When the pandemic forced NIEHS grantee Arthur Edison’s laboratory to shut down or go remote, the lab went remote. Out of what might otherwise have been a huge inconvenience came a golden opportunity to bring greater diversity into the field of metabolomics, which involves large-scale analysis of metabolites.
With assistance from an NIEHS Common Fund grant, Edison, Ph.D., from the University of Georgia (UGA), has trained undergraduate students from Savannah State and Fort Valley State universities, both historically Black schools, as well as students at UGA participating in the Peach State Louis Stokes Alliance for Minority Participation (LSAMP) network.
“Once I decided to go virtual, then it opened up a possibility for additional students who were not at UGA,” Edison said, noting that the protests surrounding George Floyd’s death last year motivated Edison and those in his lab to actively support diversity in the sciences. “I’ve been interested in reaching out and trying to diversify science for some time. It’s hard to know what to do. It’s easy to feel paralyzed and like you can’t do anything.”
That is when Edison realized there already were resources, specifically in the LSAMP network, which helped identify six students to join Edison’s remote lab.
“It’s important that students have access to research experiences to see what it’s like,” Edison explained. “In my lab, we conduct very high-level research, and the students have much better access to instrumentation than I had as an undergraduate. It’s really fulfilling for me and the rest of the team.”
The molecular elegance of C. elegans
The students have contributed to the lab’s research on how Caenorhabditis elegans (C. elegans) — a transparent nematode worm — metabolizes the toxin 1-hydroxyphenazine. The toxin is produced by one of the worm’s food sources, the bacterium Pseudomonas aeruginosa, as a defense mechanism against the worm.
C. elegans is an important model organism for environmental toxicology. It has several advantages, according to Edison.
“We can get into a level of detail with what’s going on — what happens when an organism encounters a toxin — so we can really dissect the machinery of an organism’s metabolites in ways you never could with humans or mice,” Edison said.
The students and others in Edison’s lab worked remotely in groups. The first conducted field collections of new isolates of C. elegans in Georgia, whereas the second programmed and performed bioinformatics analysis of the nematode genes that do the detoxification. The third group worked in the lab on toxicity studies, and the fourth group learned nuclear magnetic resonance spectroscopy to figure out the modifications that worms make to render 1-hydroxyphenazine nontoxic.

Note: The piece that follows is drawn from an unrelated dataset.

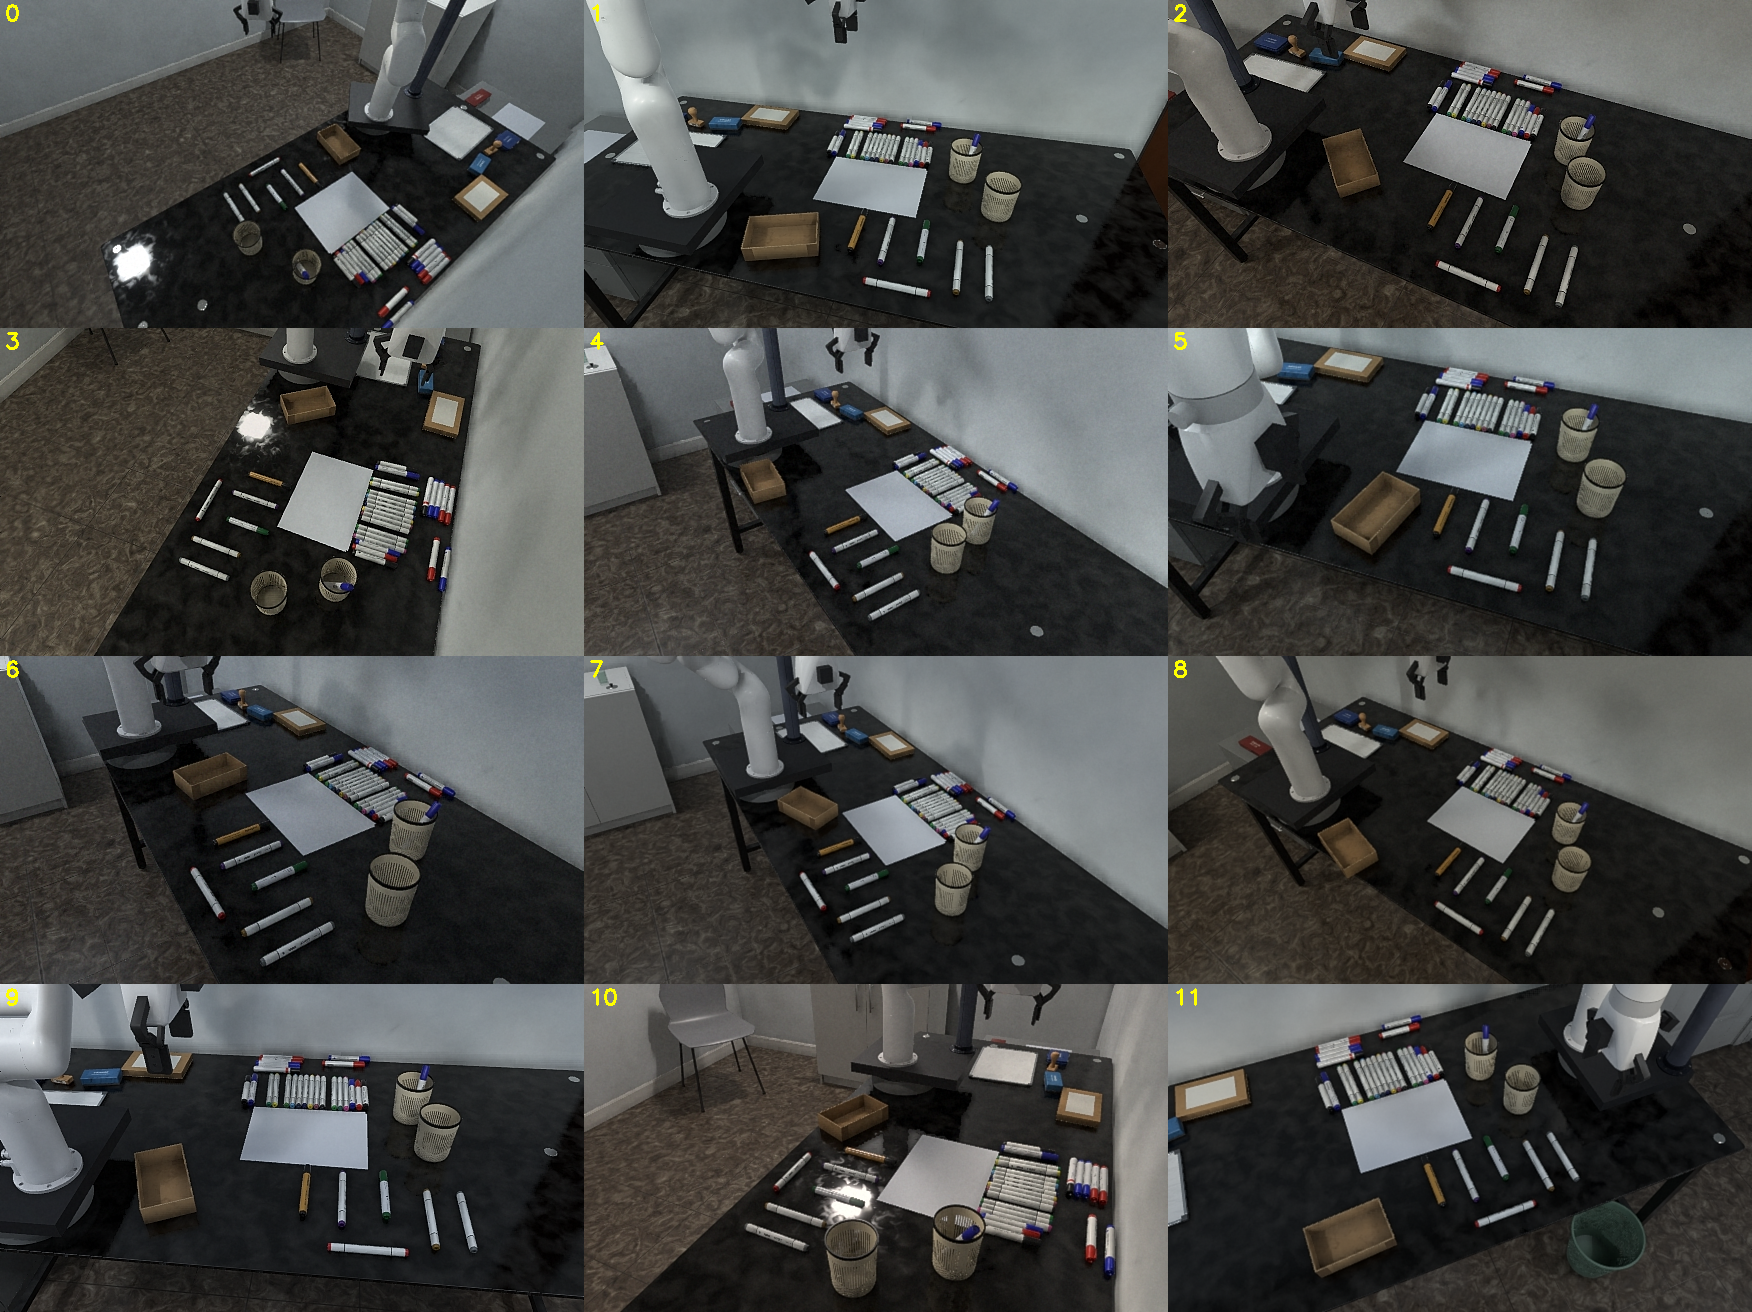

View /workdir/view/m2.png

Research from Edison’s lab is useful in another way. More than a billion people in the world are infected by parasitic nematodes. Studying the genetic mechanisms of how C. elegans metabolizes bacterial toxins provides insight into how those nematodes develop resistance to the medications used to combat them.
Small changes make a difference
David Balshaw, Ph.D., chief of the Exposure, Response, and Technology Branch, oversees Common Fund Metabolomics projects, including Edison’s. Balshaw said that it was Edison’s description of the outreach and training afforded by the grant and the unique situation that caught his eye.
“The last year has shone a bright light on the critical need for opportunities such as this to encourage underrepresented groups to pursue advanced training in STEM [Science, Technology, Engineering, and Math] fields,” Balshaw said. “We applaud Dr. Edison and the LSAMP for their success.”
Edison said that another outcome of the outreach and training is that nearly all of the students have expressed a desire to continue their education.
“Many of these students are interested in graduate school,” he said. “This research project is key to getting them into that. If there’s one lesson I’ve learned, it is that little steps really do make a difference. It’s just a matter of priorities and figuring out how to do it.”
(Kelley Christensen is a contract writer and editor for the NIEHS Office of Communications and Public Liaison.)